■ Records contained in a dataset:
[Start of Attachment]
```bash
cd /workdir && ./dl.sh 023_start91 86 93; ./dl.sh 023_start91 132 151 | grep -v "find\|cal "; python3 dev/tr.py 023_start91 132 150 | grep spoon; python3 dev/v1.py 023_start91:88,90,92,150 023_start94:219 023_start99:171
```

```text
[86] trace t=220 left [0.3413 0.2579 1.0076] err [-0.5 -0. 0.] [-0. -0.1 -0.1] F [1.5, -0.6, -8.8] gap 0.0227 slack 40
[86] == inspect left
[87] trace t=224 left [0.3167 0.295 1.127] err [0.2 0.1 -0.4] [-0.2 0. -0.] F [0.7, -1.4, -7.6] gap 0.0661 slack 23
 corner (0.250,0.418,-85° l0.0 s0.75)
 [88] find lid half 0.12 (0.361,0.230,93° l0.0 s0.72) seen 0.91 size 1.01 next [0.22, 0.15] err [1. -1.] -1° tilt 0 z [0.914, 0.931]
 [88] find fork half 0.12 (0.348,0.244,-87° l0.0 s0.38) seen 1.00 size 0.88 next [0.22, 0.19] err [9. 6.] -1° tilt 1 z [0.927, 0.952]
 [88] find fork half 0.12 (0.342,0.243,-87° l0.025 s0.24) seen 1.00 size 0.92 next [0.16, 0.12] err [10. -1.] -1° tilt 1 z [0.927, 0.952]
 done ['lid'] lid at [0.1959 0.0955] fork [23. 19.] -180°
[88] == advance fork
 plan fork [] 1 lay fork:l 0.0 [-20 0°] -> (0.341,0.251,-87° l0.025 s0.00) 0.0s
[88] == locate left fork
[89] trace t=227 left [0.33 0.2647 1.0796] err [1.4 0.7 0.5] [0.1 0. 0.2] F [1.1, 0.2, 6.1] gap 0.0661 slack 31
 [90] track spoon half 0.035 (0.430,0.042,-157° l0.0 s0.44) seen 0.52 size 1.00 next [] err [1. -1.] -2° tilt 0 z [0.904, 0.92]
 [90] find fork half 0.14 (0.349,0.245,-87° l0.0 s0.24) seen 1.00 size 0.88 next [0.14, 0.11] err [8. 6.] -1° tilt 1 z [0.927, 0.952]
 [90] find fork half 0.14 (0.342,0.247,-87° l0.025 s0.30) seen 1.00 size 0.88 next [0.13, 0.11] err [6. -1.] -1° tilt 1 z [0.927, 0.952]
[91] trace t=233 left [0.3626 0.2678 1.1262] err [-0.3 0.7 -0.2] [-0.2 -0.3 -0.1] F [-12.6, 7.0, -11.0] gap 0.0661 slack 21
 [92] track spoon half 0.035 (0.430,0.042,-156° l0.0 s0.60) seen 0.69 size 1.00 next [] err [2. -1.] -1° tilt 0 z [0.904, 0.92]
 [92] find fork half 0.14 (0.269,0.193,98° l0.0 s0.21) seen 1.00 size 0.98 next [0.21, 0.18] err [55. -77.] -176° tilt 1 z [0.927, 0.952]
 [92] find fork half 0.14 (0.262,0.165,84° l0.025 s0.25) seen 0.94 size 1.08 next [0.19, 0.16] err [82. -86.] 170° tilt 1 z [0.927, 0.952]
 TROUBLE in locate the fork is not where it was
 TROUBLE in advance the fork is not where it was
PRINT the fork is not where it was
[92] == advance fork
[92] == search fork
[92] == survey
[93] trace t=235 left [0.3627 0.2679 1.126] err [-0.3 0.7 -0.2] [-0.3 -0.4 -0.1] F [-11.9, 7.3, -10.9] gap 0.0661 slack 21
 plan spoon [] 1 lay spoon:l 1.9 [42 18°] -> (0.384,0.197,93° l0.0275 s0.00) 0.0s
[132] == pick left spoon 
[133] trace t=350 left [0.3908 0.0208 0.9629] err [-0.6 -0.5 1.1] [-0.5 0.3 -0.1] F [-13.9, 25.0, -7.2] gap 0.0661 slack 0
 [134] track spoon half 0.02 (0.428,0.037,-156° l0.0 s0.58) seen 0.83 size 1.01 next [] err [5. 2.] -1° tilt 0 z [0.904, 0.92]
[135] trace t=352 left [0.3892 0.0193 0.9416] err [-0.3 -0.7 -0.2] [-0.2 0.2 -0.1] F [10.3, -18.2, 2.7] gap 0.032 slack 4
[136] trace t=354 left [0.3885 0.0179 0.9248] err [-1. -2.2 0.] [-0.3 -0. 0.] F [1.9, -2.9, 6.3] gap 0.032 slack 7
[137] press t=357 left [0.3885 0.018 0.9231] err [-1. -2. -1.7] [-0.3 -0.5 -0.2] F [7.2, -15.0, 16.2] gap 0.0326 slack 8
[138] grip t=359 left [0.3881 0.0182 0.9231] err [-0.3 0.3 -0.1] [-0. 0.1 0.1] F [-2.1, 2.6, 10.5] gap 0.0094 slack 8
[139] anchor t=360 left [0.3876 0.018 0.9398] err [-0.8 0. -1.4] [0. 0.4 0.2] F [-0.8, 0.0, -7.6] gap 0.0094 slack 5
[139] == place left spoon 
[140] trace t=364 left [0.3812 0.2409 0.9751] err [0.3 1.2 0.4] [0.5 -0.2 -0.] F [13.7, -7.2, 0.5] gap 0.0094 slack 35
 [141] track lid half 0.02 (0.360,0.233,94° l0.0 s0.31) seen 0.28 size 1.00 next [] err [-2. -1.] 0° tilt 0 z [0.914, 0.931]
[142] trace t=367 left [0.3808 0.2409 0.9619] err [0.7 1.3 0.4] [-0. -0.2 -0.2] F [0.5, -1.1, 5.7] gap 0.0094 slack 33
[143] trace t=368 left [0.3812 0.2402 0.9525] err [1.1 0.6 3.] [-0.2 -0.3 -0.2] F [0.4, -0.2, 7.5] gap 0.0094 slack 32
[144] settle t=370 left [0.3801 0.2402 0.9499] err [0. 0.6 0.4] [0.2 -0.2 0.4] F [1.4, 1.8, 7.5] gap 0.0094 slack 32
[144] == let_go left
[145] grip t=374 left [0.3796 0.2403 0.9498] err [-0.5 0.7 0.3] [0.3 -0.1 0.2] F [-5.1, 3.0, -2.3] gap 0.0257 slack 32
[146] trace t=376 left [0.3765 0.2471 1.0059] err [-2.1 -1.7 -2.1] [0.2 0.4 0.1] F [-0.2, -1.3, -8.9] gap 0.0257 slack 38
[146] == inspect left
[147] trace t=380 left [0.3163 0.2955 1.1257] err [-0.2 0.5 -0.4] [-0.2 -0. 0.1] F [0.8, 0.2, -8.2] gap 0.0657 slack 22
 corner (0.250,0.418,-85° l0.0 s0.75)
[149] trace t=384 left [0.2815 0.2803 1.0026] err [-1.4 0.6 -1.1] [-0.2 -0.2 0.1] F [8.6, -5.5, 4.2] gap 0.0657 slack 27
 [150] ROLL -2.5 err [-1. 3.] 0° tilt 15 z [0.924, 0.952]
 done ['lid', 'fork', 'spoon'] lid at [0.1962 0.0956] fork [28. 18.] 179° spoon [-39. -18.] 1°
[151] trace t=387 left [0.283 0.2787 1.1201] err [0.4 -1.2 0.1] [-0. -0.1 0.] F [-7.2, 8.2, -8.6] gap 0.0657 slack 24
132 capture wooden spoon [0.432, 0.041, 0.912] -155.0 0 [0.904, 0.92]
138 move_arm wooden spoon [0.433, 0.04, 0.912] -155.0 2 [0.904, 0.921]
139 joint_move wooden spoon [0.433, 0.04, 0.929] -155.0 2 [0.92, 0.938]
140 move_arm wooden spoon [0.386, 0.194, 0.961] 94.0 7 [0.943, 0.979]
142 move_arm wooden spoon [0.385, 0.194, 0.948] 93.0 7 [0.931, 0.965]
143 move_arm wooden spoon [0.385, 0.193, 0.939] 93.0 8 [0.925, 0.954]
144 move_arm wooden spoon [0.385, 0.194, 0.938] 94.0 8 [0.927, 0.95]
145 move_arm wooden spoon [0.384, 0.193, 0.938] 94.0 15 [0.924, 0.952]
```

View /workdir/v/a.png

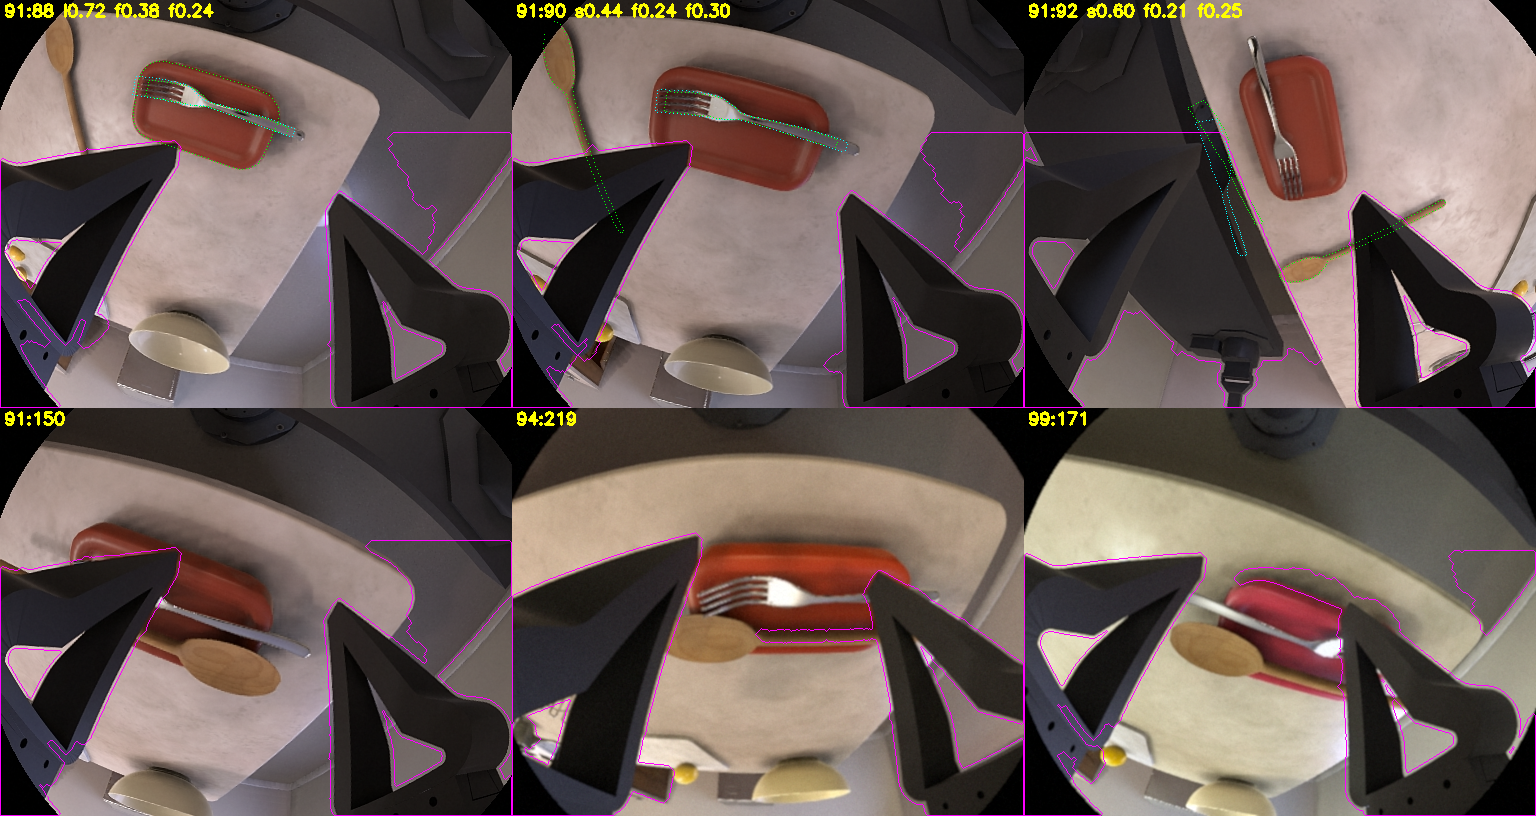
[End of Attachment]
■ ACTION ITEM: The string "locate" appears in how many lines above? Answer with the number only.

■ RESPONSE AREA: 2